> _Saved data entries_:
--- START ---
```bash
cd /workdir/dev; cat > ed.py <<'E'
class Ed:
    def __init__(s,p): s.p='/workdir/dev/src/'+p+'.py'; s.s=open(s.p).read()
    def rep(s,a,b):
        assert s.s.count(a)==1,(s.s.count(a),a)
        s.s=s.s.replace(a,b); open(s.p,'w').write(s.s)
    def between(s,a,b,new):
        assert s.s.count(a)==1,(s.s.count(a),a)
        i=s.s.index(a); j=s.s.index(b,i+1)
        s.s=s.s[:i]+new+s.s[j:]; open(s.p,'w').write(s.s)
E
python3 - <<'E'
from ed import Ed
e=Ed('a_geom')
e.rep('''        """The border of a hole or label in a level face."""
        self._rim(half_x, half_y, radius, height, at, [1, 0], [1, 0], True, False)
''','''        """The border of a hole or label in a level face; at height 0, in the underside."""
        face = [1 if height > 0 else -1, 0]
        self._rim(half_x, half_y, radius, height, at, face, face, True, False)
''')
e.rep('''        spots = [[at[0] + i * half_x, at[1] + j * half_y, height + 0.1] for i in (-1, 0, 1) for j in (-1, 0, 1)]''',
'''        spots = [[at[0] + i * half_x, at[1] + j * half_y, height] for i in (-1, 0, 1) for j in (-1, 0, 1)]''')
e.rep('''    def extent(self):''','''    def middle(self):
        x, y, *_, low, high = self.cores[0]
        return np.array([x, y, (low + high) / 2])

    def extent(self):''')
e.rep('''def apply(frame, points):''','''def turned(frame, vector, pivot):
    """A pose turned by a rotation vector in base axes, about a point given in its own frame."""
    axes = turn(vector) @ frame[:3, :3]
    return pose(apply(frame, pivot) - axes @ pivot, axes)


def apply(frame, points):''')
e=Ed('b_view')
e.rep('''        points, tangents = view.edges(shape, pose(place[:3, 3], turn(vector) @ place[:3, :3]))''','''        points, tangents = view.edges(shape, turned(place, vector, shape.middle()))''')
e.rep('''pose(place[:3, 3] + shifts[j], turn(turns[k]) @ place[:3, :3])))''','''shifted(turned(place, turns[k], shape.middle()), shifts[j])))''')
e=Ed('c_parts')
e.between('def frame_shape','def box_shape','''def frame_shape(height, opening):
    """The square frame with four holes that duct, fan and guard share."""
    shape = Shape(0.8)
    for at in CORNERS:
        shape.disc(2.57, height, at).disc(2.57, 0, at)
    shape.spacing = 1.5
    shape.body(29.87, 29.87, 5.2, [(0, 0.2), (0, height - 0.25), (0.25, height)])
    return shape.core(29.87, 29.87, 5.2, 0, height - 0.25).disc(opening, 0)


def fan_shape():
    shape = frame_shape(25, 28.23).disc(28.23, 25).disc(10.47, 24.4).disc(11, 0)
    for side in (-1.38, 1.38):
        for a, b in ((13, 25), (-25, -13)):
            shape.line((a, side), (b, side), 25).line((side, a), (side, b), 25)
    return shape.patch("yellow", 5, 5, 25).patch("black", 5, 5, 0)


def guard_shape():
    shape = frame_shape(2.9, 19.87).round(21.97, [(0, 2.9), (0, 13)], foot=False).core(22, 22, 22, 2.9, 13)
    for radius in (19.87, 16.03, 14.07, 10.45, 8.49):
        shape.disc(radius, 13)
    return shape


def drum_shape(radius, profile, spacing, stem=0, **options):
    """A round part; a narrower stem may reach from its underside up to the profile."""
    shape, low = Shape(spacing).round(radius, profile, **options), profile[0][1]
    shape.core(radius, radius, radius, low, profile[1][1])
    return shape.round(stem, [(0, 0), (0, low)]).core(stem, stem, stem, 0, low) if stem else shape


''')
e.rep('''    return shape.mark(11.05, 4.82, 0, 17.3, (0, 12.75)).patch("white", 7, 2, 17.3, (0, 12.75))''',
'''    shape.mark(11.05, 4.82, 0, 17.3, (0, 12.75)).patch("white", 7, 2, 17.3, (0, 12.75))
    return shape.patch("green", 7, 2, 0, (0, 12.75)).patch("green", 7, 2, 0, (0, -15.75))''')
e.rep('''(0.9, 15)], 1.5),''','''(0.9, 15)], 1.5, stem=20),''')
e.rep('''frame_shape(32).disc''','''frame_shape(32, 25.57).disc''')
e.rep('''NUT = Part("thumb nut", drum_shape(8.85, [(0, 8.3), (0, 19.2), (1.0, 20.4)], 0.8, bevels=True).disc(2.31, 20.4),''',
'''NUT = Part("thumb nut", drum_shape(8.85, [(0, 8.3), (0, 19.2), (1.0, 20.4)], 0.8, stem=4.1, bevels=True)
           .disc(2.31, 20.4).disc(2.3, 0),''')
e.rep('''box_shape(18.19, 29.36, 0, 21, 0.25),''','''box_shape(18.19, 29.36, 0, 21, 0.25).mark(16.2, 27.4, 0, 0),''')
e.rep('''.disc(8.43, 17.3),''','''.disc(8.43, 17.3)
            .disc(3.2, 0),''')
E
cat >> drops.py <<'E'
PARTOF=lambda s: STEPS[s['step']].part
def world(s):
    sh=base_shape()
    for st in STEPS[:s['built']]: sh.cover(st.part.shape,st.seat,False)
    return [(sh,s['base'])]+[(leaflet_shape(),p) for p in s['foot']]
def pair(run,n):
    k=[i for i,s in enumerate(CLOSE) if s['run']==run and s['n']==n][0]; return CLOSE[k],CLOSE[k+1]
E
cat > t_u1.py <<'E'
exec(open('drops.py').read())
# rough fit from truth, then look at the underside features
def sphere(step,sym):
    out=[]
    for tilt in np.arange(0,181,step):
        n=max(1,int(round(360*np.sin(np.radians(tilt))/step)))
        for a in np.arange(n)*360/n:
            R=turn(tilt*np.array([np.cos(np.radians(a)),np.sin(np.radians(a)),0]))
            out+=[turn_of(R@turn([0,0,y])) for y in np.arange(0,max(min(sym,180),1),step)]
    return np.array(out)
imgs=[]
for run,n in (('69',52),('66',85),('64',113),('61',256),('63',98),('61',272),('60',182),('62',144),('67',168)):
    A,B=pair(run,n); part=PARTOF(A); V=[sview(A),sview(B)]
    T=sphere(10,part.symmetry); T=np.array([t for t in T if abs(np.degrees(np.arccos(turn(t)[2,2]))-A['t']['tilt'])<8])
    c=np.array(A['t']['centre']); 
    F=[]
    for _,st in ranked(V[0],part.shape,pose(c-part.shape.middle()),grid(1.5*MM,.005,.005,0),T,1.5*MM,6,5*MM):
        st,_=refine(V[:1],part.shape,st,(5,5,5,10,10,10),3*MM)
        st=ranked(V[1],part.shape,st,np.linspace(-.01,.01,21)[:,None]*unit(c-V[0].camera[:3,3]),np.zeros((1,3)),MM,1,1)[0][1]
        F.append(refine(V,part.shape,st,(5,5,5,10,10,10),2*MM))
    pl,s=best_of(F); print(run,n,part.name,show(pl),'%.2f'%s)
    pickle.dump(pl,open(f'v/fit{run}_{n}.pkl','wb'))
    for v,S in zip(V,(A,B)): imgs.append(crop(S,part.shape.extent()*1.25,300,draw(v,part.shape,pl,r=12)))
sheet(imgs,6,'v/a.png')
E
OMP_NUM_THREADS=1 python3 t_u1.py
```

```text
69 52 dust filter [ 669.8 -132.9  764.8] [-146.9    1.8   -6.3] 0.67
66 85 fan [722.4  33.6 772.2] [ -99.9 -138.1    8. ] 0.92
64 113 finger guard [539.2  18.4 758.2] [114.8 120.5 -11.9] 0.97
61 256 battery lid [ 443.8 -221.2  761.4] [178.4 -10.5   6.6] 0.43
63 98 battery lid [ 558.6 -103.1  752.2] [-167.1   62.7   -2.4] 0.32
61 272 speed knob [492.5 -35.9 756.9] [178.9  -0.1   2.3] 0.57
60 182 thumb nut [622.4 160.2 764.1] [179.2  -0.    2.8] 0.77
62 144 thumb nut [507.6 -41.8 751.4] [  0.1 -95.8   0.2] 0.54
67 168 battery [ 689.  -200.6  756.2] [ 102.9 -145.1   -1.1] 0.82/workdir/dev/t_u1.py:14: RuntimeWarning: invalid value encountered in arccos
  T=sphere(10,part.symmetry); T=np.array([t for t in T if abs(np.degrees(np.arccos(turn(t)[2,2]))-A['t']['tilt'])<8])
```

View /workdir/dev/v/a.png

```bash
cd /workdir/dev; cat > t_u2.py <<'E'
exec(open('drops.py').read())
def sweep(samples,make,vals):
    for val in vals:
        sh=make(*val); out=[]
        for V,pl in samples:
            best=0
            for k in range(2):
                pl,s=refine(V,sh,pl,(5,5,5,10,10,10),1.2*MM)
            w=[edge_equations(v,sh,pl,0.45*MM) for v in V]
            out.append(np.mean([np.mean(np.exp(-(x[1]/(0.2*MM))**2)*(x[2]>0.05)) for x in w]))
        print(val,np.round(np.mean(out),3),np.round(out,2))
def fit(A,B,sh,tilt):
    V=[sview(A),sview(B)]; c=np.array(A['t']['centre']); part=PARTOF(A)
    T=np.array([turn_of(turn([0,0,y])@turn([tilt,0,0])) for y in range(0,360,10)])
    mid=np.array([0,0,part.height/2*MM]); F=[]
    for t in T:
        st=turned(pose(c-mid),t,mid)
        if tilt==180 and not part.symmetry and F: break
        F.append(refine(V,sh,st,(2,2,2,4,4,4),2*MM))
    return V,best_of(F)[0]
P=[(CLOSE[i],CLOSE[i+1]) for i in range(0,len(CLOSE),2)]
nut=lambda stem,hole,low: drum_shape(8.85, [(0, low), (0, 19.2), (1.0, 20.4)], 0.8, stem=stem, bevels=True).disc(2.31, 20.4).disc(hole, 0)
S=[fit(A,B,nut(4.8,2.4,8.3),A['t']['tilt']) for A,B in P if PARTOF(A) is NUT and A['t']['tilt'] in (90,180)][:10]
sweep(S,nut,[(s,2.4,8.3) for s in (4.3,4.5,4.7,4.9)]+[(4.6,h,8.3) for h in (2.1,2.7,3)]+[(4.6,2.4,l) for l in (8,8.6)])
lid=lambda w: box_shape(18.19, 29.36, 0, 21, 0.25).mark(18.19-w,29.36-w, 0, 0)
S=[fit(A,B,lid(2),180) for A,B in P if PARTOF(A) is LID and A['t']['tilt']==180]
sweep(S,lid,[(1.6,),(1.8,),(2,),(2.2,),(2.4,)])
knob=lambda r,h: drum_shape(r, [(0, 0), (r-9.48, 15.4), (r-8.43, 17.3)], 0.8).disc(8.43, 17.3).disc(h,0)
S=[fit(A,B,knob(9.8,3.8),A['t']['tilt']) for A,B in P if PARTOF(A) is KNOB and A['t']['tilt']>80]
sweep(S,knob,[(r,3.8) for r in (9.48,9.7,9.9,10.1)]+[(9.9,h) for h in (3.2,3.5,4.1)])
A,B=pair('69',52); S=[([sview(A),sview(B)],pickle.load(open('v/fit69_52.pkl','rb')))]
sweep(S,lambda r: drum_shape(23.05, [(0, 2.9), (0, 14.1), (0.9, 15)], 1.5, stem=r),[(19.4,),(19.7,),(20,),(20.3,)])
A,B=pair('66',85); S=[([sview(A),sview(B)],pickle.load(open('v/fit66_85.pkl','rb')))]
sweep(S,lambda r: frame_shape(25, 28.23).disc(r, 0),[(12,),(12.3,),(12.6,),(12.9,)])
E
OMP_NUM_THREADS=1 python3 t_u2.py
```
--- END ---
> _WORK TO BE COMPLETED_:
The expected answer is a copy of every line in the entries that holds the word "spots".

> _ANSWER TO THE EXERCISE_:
e.rep('''        spots = [[at[0] + i * half_x, at[1] + j * half_y, height + 0.1] for i in (-1, 0, 1) for j in (-1, 0, 1)]''',
'''        spots = [[at[0] + i * half_x, at[1] + j * half_y, height] for i in (-1, 0, 1) for j in (-1, 0, 1)]''')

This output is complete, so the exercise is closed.